Freedman–Diaconis rule

In statistics, the Freedman–Diaconis rule can be used to select the width of the bins to be used in a histogram.^[1] It is named after David A. Freedman and Persi Diaconis.

For a set of empirical measurements sampled from some probability distribution, the Freedman–Diaconis rule is designed approximately minimize the integral of the squared difference between the histogram (i.e., relative frequency density) and the density of the theoretical probability distribution.

In detail, the Integrated Mean Squared Error (IMSE) is

${\displaystyle {\text{IMSE}}=E\left[\int _{I}(H(x)-f(x))^{2}\right]}$

where ${\displaystyle H}$ is the histogram approximation of ${\displaystyle f}$ on the interval ${\displaystyle I}$ computed with ${\displaystyle n}$ data points sampled from the distribution ${\displaystyle f}$. ${\displaystyle E[\cdot ]}$ denotes the expectation across many independent draws of ${\displaystyle n}$ data points. Under mild conditions, namely that ${\displaystyle f}$ and its first two derivatives are ${\displaystyle L^{2}}$, Freedman and Diaconis show that the integral is minimised by choosing the bin width

${\displaystyle h^{*}=\left(6/\int _{-\infty }^{\infty }f'(x)^{2}dx\right)^{1/3}n^{-1/3}}$

A formula which was derived earlier by Scott.^[2] Swapping the order of the integration and expectation is justified by Fubini's Theorem. The Freedman–Diaconis rule is derived by assuming that ${\displaystyle f}$ is a Normal distribution, making it an example of a normal reference rule. In this case ${\displaystyle \int f'(x)^{2}=(4{\sqrt {\pi }}\sigma ^{3})^{-1}}$.^[3]

Freedman and Diaconis use the interquartile range to estimate the standard deviation: ${\displaystyle \sigma \sim \phi ^{-1}(0.75)-\phi ^{-1}(0.25)}$^[4] where ${\displaystyle \Phi }$ is the cumulative distribution function for a normal density. This gives the rule

${\displaystyle {\text{Bin width}}=2\,{{\text{IQR}}(x) \over {\sqrt[{3}]{n}}}}$

where ${\displaystyle \operatorname {IQR} (x)}$ is the interquartile range of the data and ${\displaystyle n}$ is the number of observations in the sample ${\displaystyle x}$. In fact if the normal density is used the factor 2 in front comes out to be ${\displaystyle \sim 2.59}$,^[4] but 2 is the factor recommended by Freedman and Diaconis.

Other approaches

 

10000 samples from a normal distribution data binned using different rules. The Freedman-Diaconis rule results in 61 bins, the Scott rule 48 and Sturges' rule 15.
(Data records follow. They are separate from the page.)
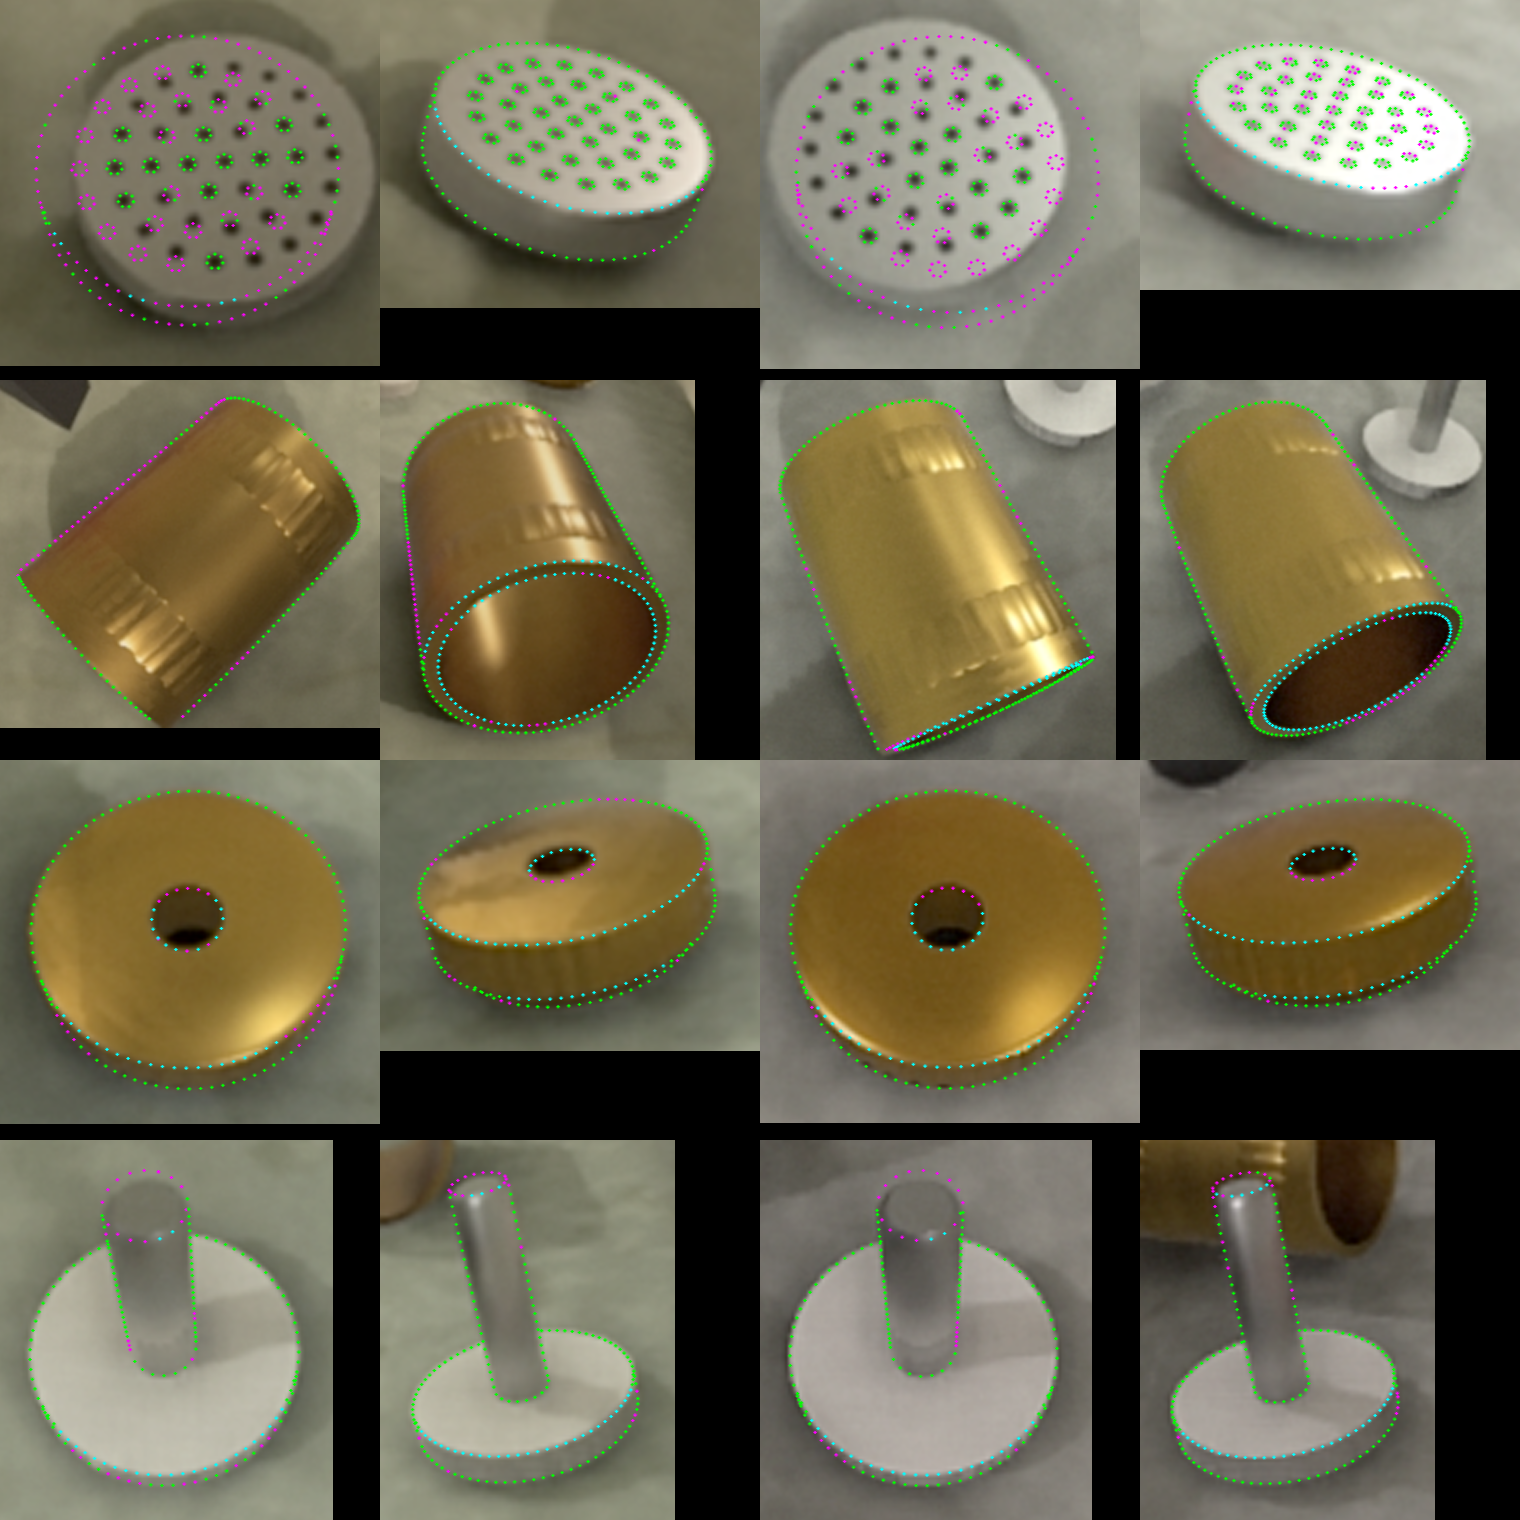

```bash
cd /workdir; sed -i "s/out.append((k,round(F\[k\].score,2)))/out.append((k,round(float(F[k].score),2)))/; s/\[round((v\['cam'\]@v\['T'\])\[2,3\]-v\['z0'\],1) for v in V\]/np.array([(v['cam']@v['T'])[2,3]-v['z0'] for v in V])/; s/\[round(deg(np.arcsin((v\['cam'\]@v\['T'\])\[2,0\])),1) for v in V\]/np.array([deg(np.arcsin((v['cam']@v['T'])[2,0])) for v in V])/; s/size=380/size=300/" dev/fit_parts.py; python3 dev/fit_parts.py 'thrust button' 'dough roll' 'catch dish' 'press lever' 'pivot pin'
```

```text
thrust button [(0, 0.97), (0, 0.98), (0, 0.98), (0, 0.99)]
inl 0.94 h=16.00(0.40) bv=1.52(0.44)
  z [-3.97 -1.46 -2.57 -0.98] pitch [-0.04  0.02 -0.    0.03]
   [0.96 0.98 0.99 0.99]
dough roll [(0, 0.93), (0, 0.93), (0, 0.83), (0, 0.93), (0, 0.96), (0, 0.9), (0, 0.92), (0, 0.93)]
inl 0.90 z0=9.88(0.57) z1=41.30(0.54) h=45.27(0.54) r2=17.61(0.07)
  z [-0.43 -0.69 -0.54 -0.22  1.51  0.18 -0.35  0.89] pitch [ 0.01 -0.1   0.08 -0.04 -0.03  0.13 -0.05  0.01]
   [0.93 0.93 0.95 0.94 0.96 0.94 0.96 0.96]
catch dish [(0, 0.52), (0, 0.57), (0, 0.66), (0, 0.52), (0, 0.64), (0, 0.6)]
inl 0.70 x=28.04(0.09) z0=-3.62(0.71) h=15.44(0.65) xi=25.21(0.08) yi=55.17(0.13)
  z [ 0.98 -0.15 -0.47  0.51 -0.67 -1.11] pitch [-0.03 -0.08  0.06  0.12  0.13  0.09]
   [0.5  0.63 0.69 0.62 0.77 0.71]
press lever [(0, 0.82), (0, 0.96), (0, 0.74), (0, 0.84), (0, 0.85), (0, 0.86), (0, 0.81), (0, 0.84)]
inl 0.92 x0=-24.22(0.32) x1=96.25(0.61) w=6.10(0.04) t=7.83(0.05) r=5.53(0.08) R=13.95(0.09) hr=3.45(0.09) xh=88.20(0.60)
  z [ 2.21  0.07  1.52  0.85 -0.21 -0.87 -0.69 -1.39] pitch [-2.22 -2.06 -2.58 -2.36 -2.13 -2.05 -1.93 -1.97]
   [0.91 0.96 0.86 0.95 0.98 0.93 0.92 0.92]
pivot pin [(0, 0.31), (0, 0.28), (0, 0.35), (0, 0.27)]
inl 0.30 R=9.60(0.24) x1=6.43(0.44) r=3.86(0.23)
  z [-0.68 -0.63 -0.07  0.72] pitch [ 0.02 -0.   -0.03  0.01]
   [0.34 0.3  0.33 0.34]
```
With the factor 2 replaced by approximately 2.59, the Freedman–Diaconis rule asymptotically matches Scott's Rule for data sampled from a normal distribution.

Another approach is to use Sturges's rule: use a bin width so that there are about ${\displaystyle 1+\log _{2}n}$  non-empty bins, however this approach is not recommended when the number of data points is large.^[4] For a discussion of the many alternative approaches to bin selection, see Birgé and Rozenholc.^[5]

References

1. Freedman, David; Diaconis, Persi (December 1981). "On the histogram as a density estimator: L₂ theory". Probability Theory and Related Fields. 57 (4): 453–476. CiteSeerX 10.1.1.650.2473. doi:10.1007/BF01025868. ISSN 0178-8051. S2CID 14437088.
2. D.W. Scott (1979). "On optimal and data-based histograms". Biometrika. 66 (3): 605–610. doi:10.1093/biomet/66.3.605. JSTOR 2335182.
3. Scott, D.W. (2009). "Sturges' rule". WIREs Computational Statistics. 1 (3): 303–306. doi:10.1002/wics.35. S2CID 197483064.
4. D.W. Scott (2010). "Scott's Rule". Wiley Interdisciplinary Reviews: Computational Statistics. 2 (4). Wiley: 497–502. doi:10.1002/wics.103.
5. Birgé, L.; Rozenholc, Y. (2006). "How many bins should be put in a regular histogram". ESAIM: Probability and Statistics. 10: 24–45. CiteSeerX 10.1.1.3.220. doi:10.1051/ps:2006001.